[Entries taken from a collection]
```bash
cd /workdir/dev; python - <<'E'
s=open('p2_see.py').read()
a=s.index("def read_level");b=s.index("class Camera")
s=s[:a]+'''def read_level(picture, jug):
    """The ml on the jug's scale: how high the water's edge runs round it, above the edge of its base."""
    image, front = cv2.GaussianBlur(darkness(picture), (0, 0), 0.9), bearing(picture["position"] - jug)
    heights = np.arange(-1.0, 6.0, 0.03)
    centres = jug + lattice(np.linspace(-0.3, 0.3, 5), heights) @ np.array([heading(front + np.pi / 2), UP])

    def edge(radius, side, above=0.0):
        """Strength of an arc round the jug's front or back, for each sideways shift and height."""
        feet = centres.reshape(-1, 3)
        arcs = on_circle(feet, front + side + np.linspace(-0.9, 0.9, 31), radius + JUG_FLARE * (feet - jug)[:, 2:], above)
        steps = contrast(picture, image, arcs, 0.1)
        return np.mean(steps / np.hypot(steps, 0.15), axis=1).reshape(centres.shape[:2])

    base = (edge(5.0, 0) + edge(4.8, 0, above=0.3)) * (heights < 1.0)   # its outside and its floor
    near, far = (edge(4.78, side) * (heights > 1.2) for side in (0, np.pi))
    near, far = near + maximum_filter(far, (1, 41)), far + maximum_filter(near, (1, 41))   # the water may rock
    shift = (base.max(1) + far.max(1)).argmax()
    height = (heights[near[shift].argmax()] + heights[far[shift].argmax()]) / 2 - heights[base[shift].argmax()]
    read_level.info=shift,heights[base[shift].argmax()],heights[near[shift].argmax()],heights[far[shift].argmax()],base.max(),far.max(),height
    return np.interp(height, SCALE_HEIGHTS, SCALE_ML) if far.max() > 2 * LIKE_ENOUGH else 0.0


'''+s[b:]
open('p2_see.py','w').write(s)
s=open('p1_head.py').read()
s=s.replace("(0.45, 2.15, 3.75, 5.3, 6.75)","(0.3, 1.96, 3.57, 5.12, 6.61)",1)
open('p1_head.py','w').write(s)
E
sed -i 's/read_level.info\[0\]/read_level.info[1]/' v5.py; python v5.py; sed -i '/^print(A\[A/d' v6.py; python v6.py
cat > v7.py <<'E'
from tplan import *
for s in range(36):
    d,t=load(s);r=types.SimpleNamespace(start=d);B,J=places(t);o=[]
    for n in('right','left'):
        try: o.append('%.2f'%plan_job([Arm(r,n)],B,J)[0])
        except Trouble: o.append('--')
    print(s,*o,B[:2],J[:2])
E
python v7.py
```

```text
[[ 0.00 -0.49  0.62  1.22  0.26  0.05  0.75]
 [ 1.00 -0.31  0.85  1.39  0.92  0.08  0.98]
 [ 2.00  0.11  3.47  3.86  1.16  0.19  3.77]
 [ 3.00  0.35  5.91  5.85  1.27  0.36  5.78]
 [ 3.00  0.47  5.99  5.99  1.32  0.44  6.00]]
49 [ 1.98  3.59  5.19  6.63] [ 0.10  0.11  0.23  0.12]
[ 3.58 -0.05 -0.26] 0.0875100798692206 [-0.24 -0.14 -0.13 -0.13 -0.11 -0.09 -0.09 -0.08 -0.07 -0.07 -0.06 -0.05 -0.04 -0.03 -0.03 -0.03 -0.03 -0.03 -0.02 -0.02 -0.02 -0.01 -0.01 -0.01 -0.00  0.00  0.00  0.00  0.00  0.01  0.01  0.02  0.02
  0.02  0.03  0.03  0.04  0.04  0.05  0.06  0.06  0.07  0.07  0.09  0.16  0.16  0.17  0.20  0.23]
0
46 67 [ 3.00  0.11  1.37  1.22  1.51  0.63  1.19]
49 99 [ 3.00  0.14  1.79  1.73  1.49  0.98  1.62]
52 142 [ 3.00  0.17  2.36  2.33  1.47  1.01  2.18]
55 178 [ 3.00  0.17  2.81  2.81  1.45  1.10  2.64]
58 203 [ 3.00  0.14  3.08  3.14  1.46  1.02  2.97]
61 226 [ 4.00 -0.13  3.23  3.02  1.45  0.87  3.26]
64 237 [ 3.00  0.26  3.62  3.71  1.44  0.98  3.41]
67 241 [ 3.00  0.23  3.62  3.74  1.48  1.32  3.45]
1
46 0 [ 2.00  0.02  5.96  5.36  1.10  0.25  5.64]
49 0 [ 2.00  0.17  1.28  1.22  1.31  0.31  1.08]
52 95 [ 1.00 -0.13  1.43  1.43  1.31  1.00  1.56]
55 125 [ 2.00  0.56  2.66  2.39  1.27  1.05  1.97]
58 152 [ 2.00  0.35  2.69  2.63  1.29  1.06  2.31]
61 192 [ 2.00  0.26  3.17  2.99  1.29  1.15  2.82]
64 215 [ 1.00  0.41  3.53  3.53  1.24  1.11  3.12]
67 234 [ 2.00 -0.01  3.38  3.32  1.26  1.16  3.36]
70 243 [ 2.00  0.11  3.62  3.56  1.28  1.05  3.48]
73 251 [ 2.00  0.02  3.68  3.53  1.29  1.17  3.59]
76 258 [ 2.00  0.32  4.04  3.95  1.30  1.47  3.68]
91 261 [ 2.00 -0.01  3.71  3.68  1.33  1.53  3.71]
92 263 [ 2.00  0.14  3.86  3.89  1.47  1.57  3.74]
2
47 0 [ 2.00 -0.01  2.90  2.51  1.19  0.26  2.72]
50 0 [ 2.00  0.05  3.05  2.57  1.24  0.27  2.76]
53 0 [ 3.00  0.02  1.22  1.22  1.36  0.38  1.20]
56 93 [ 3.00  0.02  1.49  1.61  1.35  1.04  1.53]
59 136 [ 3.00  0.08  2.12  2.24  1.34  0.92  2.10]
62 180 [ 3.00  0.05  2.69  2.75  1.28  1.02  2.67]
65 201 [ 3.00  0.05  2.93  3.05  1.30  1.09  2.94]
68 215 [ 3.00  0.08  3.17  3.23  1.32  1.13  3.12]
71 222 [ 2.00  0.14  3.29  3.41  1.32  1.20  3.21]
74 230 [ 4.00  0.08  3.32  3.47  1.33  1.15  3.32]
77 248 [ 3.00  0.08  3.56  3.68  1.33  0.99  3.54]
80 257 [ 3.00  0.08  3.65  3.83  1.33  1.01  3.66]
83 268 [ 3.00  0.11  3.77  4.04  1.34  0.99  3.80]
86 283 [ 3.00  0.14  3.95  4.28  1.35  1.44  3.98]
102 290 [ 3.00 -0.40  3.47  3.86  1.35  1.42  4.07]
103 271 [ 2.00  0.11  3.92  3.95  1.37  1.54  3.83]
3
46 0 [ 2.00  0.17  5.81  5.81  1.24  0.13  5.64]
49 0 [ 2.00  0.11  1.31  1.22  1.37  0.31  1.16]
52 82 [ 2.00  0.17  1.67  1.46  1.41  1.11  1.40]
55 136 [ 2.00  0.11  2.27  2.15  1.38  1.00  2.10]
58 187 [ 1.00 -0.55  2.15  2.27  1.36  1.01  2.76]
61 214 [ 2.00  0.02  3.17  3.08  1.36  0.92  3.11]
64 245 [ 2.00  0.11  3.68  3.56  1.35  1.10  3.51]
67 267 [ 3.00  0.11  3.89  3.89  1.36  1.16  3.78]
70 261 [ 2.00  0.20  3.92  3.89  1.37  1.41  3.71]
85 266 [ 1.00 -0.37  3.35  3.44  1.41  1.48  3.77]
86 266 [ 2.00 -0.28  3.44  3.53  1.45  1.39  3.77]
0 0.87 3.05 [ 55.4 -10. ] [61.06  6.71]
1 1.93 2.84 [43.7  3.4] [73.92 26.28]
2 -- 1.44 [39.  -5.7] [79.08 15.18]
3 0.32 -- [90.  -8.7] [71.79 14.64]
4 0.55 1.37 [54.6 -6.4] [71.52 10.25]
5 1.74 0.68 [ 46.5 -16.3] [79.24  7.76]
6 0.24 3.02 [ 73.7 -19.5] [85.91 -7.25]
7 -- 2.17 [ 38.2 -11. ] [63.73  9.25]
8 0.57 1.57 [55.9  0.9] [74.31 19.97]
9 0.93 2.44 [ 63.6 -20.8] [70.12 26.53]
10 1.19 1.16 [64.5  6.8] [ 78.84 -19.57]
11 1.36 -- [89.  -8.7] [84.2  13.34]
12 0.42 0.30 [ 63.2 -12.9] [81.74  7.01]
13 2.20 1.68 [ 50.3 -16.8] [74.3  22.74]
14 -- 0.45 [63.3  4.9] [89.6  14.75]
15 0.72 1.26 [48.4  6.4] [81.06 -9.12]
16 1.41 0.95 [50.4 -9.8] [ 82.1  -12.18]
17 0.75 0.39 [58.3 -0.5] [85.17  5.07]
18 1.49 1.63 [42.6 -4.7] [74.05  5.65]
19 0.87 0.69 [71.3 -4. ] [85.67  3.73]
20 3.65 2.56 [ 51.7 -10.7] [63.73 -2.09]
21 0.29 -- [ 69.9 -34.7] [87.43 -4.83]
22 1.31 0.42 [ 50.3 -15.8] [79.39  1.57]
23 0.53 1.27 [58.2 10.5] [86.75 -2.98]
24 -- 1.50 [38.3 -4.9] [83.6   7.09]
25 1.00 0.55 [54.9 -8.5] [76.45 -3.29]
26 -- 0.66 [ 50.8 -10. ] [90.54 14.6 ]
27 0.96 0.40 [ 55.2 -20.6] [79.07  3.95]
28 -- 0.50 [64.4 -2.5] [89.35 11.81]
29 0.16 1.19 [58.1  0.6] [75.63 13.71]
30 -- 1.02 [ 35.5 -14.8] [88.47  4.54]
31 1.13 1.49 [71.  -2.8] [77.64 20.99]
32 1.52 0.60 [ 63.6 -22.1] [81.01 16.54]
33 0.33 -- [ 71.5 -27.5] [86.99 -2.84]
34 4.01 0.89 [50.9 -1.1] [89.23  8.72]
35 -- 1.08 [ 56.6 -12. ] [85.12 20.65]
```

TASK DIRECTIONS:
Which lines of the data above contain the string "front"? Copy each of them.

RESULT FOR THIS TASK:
    image, front = cv2.GaussianBlur(darkness(picture), (0, 0), 0.9), bearing(picture["position"] - jug)
    centres = jug + lattice(np.linspace(-0.3, 0.3, 5), heights) @ np.array([heading(front + np.pi / 2), UP])
        """Strength of an arc round the jug's front or back, for each sideways shift and height."""
        arcs = on_circle(feet, front + side + np.linspace(-0.9, 0.9, 31), radius + JUG_FLARE * (feet - jug)[:, 2:], above)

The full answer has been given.